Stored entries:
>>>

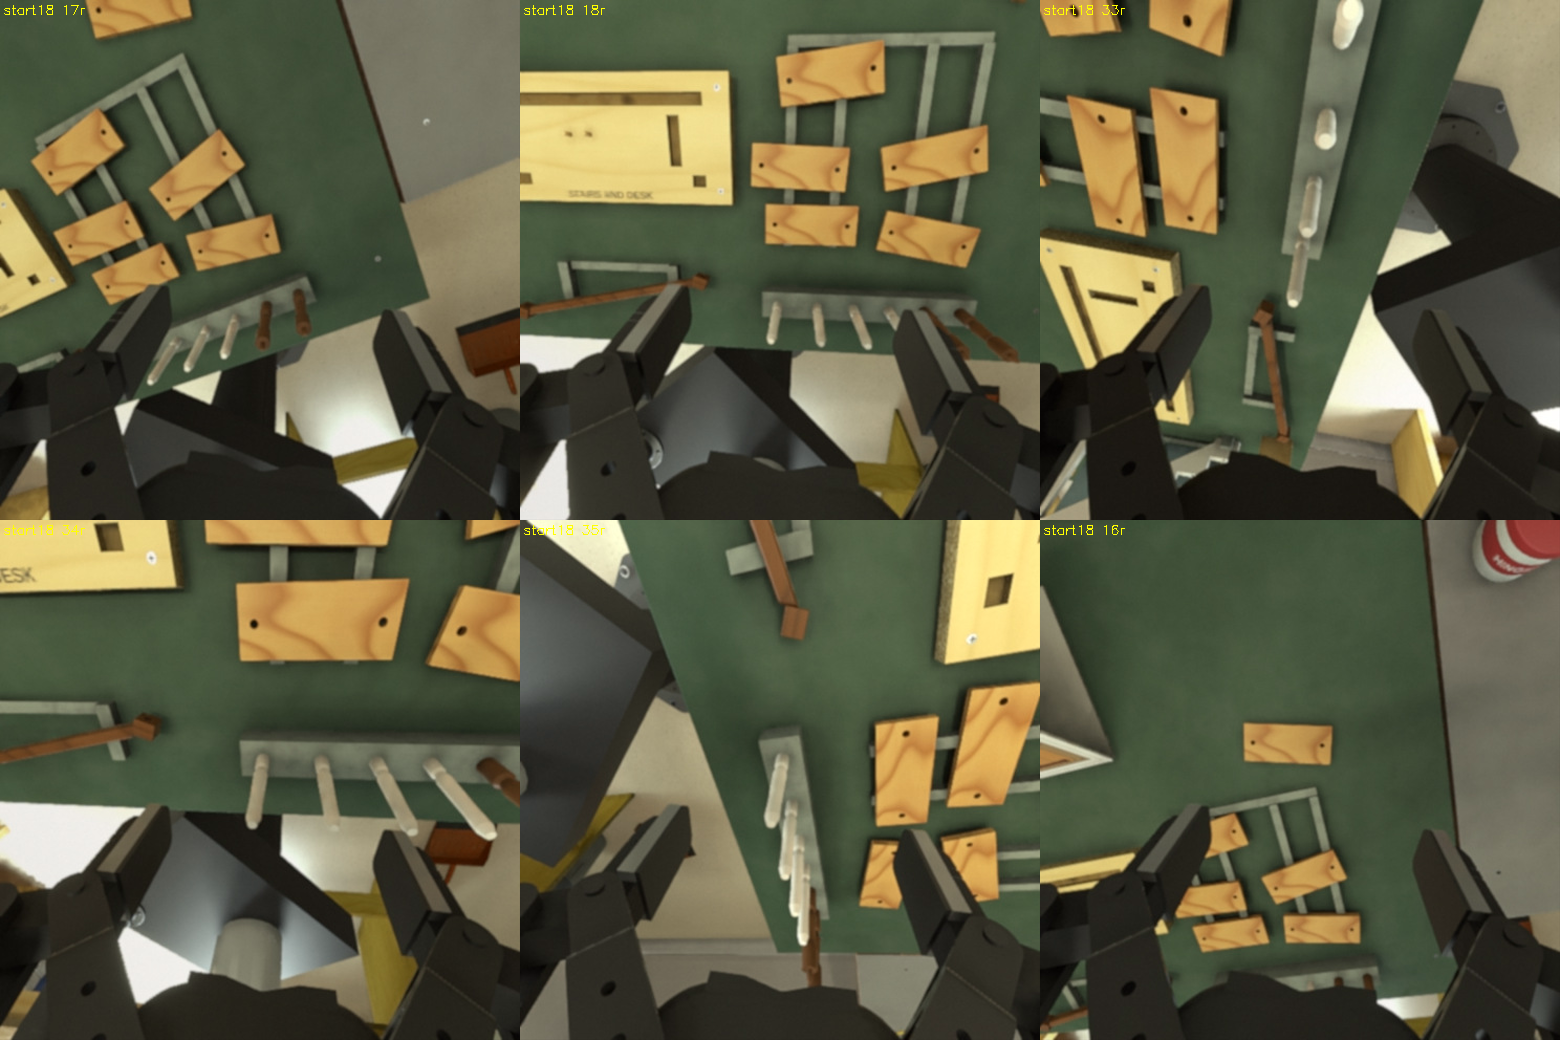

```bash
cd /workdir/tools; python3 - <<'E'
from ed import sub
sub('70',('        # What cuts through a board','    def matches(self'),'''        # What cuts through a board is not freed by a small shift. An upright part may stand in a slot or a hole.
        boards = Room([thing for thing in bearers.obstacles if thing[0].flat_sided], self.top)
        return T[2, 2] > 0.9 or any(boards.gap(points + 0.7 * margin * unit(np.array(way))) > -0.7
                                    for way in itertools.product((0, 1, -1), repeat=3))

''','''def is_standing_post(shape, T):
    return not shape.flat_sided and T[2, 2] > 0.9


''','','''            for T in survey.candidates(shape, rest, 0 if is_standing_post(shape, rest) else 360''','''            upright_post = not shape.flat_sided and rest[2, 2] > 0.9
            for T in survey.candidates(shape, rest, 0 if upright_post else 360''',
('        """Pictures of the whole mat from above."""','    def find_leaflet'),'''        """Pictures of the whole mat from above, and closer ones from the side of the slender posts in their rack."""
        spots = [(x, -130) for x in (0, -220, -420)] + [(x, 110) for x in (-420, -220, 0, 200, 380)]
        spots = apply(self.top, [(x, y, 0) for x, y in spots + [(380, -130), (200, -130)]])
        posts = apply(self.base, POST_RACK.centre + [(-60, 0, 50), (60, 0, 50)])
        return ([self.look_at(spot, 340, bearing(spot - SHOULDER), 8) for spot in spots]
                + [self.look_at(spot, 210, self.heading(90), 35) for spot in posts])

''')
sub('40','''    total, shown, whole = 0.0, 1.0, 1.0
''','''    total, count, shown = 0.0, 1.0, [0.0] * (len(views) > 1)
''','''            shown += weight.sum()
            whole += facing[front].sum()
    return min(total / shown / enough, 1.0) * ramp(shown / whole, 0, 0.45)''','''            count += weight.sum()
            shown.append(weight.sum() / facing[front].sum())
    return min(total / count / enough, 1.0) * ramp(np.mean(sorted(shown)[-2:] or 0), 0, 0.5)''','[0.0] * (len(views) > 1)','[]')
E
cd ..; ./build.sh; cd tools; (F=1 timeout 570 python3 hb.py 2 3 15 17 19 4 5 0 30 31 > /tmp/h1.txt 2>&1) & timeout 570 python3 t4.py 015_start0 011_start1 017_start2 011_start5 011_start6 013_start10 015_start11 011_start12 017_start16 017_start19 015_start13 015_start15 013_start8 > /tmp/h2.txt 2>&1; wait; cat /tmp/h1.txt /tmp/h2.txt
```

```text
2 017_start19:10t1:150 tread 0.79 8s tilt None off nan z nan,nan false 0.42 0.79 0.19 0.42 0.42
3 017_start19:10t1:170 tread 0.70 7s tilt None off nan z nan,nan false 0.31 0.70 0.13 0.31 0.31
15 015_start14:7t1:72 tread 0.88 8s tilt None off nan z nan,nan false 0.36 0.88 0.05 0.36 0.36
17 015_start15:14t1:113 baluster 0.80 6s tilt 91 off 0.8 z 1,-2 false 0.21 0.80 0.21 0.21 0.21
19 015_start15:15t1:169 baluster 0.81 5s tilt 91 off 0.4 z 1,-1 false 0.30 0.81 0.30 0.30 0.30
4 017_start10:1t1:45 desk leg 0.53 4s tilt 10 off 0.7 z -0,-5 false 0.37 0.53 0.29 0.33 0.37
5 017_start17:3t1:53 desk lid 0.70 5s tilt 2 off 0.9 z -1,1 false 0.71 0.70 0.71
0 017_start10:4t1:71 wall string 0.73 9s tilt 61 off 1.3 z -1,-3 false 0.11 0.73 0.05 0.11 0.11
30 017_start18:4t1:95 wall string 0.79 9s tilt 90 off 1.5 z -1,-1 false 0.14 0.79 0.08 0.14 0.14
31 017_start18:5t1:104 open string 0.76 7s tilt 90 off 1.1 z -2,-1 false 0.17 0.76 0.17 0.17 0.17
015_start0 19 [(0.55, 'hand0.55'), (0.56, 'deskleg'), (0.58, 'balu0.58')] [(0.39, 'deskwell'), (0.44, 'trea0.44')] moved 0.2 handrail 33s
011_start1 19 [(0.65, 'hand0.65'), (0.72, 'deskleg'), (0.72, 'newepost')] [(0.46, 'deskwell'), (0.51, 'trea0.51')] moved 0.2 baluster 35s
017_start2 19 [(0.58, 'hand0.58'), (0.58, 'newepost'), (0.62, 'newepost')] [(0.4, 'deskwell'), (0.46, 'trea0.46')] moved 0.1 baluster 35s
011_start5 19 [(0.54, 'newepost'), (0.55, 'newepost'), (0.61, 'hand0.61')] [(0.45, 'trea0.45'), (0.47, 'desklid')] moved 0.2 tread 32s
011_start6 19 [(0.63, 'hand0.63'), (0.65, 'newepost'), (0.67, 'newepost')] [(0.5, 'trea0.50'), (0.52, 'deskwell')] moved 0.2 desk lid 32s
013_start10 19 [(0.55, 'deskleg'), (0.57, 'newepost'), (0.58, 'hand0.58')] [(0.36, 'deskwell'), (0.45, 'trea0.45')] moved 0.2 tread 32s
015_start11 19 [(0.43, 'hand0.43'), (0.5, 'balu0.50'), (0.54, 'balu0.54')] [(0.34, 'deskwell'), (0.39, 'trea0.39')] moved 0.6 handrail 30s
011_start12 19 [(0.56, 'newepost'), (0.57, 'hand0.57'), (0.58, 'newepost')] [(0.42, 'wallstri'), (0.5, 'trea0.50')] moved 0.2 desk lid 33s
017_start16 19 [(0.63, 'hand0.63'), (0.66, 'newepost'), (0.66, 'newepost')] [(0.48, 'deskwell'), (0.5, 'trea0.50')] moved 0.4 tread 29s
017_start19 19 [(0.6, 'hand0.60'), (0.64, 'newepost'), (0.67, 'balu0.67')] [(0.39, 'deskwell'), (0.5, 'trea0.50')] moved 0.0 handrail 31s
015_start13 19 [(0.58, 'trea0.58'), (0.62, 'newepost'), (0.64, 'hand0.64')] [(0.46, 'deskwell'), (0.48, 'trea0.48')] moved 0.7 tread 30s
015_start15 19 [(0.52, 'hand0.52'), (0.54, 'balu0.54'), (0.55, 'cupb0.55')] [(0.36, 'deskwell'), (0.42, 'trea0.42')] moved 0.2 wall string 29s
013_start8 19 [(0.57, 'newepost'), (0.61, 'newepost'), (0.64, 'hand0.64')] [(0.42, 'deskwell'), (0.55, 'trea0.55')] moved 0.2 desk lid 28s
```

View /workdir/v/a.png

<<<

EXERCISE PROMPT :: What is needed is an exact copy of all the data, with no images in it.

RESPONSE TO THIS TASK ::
```bash
cd /workdir/tools; python3 - <<'E'
from ed import sub
sub('70',('        # What cuts through a board','    def matches(self'),'''        # What cuts through a board is not freed by a small shift. An upright part may stand in a slot or a hole.
        boards = Room([thing for thing in bearers.obstacles if thing[0].flat_sided], self.top)
        return T[2, 2] > 0.9 or any(boards.gap(points + 0.7 * margin * unit(np.array(way))) > -0.7
                                    for way in itertools.product((0, 1, -1), repeat=3))

''','''def is_standing_post(shape, T):
    return not shape.flat_sided and T[2, 2] > 0.9


''','','''            for T in survey.candidates(shape, rest, 0 if is_standing_post(shape, rest) else 360''','''            upright_post = not shape.flat_sided and rest[2, 2] > 0.9
            for T in survey.candidates(shape, rest, 0 if upright_post else 360''',
('        """Pictures of the whole mat from above."""','    def find_leaflet'),'''        """Pictures of the whole mat from above, and closer ones from the side of the slender posts in their rack."""
        spots = [(x, -130) for x in (0, -220, -420)] + [(x, 110) for x in (-420, -220, 0, 200, 380)]
        spots = apply(self.top, [(x, y, 0) for x, y in spots + [(380, -130), (200, -130)]])
        posts = apply(self.base, POST_RACK.centre + [(-60, 0, 50), (60, 0, 50)])
        return ([self.look_at(spot, 340, bearing(spot - SHOULDER), 8) for spot in spots]
                + [self.look_at(spot, 210, self.heading(90), 35) for spot in posts])

''')
sub('40','''    total, shown, whole = 0.0, 1.0, 1.0
''','''    total, count, shown = 0.0, 1.0, [0.0] * (len(views) > 1)
''','''            shown += weight.sum()
            whole += facing[front].sum()
    return min(total / shown / enough, 1.0) * ramp(shown / whole, 0, 0.45)''','''            count += weight.sum()
            shown.append(weight.sum() / facing[front].sum())
    return min(total / count / enough, 1.0) * ramp(np.mean(sorted(shown)[-2:] or 0), 0, 0.5)''','[0.0] * (len(views) > 1)','[]')
E
cd ..; ./build.sh; cd tools; (F=1 timeout 570 python3 hb.py 2 3 15 17 19 4 5 0 30 31 > /tmp/h1.txt 2>&1) & timeout 570 python3 t4.py 015_start0 011_start1 017_start2 011_start5 011_start6 013_start10 015_start11 011_start12 017_start16 017_start19 015_start13 015_start15 013_start8 > /tmp/h2.txt 2>&1; wait; cat /tmp/h1.txt /tmp/h2.txt
```

```text
2 017_start19:10t1:150 tread 0.79 8s tilt None off nan z nan,nan false 0.42 0.79 0.19 0.42 0.42
3 017_start19:10t1:170 tread 0.70 7s tilt None off nan z nan,nan false 0.31 0.70 0.13 0.31 0.31
15 015_start14:7t1:72 tread 0.88 8s tilt None off nan z nan,nan false 0.36 0.88 0.05 0.36 0.36
17 015_start15:14t1:113 baluster 0.80 6s tilt 91 off 0.8 z 1,-2 false 0.21 0.80 0.21 0.21 0.21
19 015_start15:15t1:169 baluster 0.81 5s tilt 91 off 0.4 z 1,-1 false 0.30 0.81 0.30 0.30 0.30
4 017_start10:1t1:45 desk leg 0.53 4s tilt 10 off 0.7 z -0,-5 false 0.37 0.53 0.29 0.33 0.37
5 017_start17:3t1:53 desk lid 0.70 5s tilt 2 off 0.9 z -1,1 false 0.71 0.70 0.71
0 017_start10:4t1:71 wall string 0.73 9s tilt 61 off 1.3 z -1,-3 false 0.11 0.73 0.05 0.11 0.11
30 017_start18:4t1:95 wall string 0.79 9s tilt 90 off 1.5 z -1,-1 false 0.14 0.79 0.08 0.14 0.14
31 017_start18:5t1:104 open string 0.76 7s tilt 90 off 1.1 z -2,-1 false 0.17 0.76 0.17 0.17 0.17
015_start0 19 [(0.55, 'hand0.55'), (0.56, 'deskleg'), (0.58, 'balu0.58')] [(0.39, 'deskwell'), (0.44, 'trea0.44')] moved 0.2 handrail 33s
011_start1 19 [(0.65, 'hand0.65'), (0.72, 'deskleg'), (0.72, 'newepost')] [(0.46, 'deskwell'), (0.51, 'trea0.51')] moved 0.2 baluster 35s
017_start2 19 [(0.58, 'hand0.58'), (0.58, 'newepost'), (0.62, 'newepost')] [(0.4, 'deskwell'), (0.46, 'trea0.46')] moved 0.1 baluster 35s
011_start5 19 [(0.54, 'newepost'), (0.55, 'newepost'), (0.61, 'hand0.61')] [(0.45, 'trea0.45'), (0.47, 'desklid')] moved 0.2 tread 32s
011_start6 19 [(0.63, 'hand0.63'), (0.65, 'newepost'), (0.67, 'newepost')] [(0.5, 'trea0.50'), (0.52, 'deskwell')] moved 0.2 desk lid 32s
013_start10 19 [(0.55, 'deskleg'), (0.57, 'newepost'), (0.58, 'hand0.58')] [(0.36, 'deskwell'), (0.45, 'trea0.45')] moved 0.2 tread 32s
015_start11 19 [(0.43, 'hand0.43'), (0.5, 'balu0.50'), (0.54, 'balu0.54')] [(0.34, 'deskwell'), (0.39, 'trea0.39')] moved 0.6 handrail 30s
011_start12 19 [(0.56, 'newepost'), (0.57, 'hand0.57'), (0.58, 'newepost')] [(0.42, 'wallstri'), (0.5, 'trea0.50')] moved 0.2 desk lid 33s
017_start16 19 [(0.63, 'hand0.63'), (0.66, 'newepost'), (0.66, 'newepost')] [(0.48, 'deskwell'), (0.5, 'trea0.50')] moved 0.4 tread 29s
017_start19 19 [(0.6, 'hand0.60'), (0.64, 'newepost'), (0.67, 'balu0.67')] [(0.39, 'deskwell'), (0.5, 'trea0.50')] moved 0.0 handrail 31s
015_start13 19 [(0.58, 'trea0.58'), (0.62, 'newepost'), (0.64, 'hand0.64')] [(0.46, 'deskwell'), (0.48, 'trea0.48')] moved 0.7 tread 30s
015_start15 19 [(0.52, 'hand0.52'), (0.54, 'balu0.54'), (0.55, 'cupb0.55')] [(0.36, 'deskwell'), (0.42, 'trea0.42')] moved 0.2 wall string 29s
013_start8 19 [(0.57, 'newepost'), (0.61, 'newepost'), (0.64, 'hand0.64')] [(0.42, 'deskwell'), (0.55, 'trea0.55')] moved 0.2 desk lid 28s
```

View /workdir/v/a.png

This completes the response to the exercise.